One thing I noticed, since I started doing the morning or day pages (according to me …) is that I have started to have dreams again and remembering them when I wake up ….. Before, I had them very rarely … Could this mean that my subconscious is starting to be unblocked ? Hope so …..

The last day of June 2008 , half a year has passed . And nothing significantly radical and out-of-the box has happened…. Something that jolted me out of my rut ….. I can’t call it a ‘comfort zone’ , because I don’t feel comfortable where I am now … more like a feeling of stagnation and I positively hate it … I’m doing things here and there to break the prison bars I’m in , but they don’t seem to be enough …. God Help ! I know what I want and I’m doing what I can to help myself but nothing’s happening so You really have to help me! Please and Thank You!! All I know that I have to focus more on my plan to work on my

‘artistic’ side ….. All I know is that I haven’t lived enough and to the fullest and one vital component of my life lived to the fullest is exercising these ‘artistic’ juices and parts-of-me …

I’ve noticed a growing state-of-mind and state-of-consciousness growing , albeit oh-so slowly, that there is no other option for me in the near future which happens to be my senior citizen years, but one of European travel and experience and full-fledged involvement in the design/art business , specifically in clothing and home furnishings design …. This is the only possibility that is going to happen to me after 2008 …. Even starting now …. If there is a new lilt to my walk now, if there is any determined look on my face right now, it is because of faith that what I am dreaming of now, what I am planning now, the hobby I am doing now , virtual travel , virtual fashion shows, virtual art galleries, the Slim’s courses I’ve finished and still doing now only point to one future , my dreams becoming reality …. As God’s plan for me …..

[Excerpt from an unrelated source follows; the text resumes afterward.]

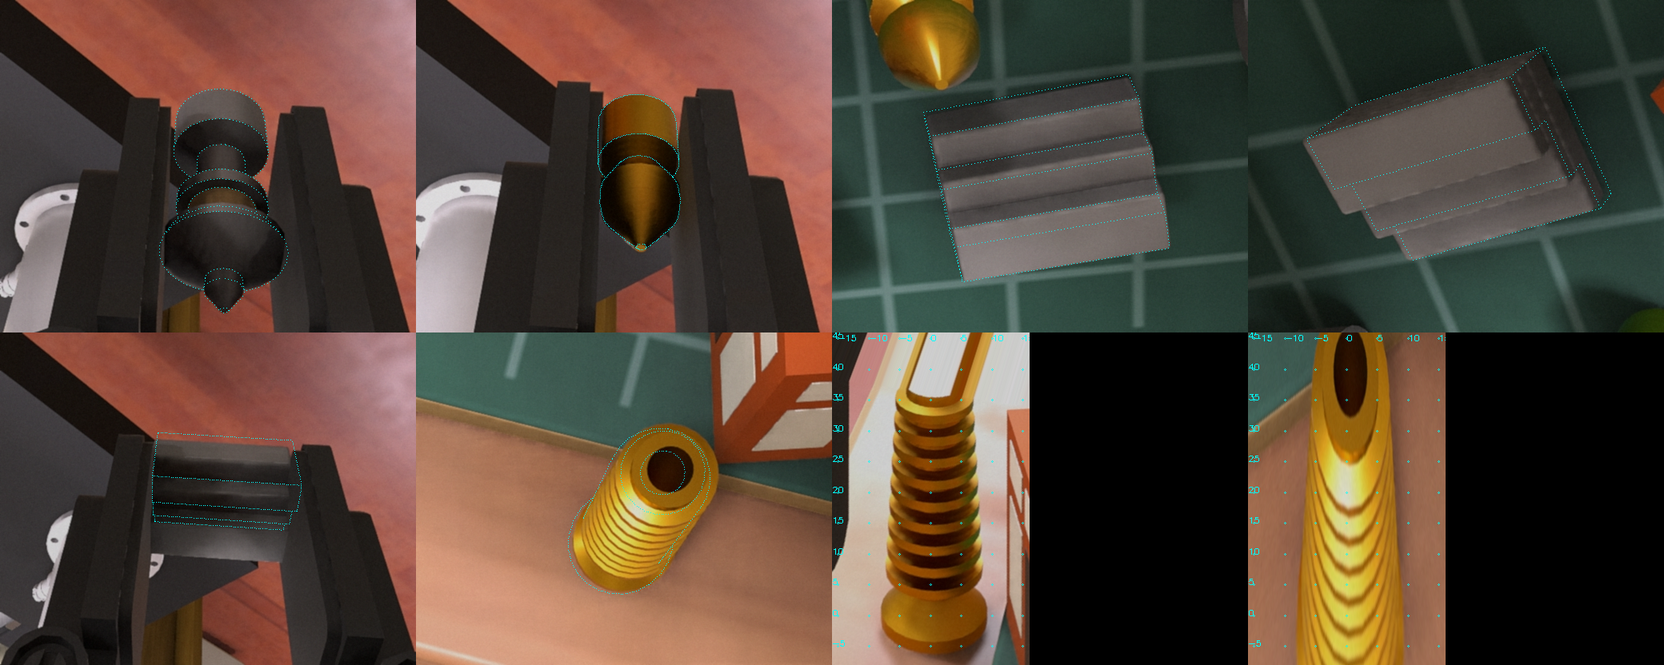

I feel like a seed in the dark, hard soil , with this tiny , tender sprout trying to see the light , the outside world of the reality of my dreams and plans,

God willing and I praying to God that it is so …. Pushing through the dark, rocky soil, sometimes devoid of moisture and water ….feeling like there is no progress and feeling that this has been going on for quite a time but still pushing on , sometimes determinedly, other times , routinely ….

One thing I’m certain , I’m out of this current rut … it would be a dereliction

of my responsibility to life , a shortchanging of the life that God has given me the death of my life if I don’t take any action towards fulfilling my dreams.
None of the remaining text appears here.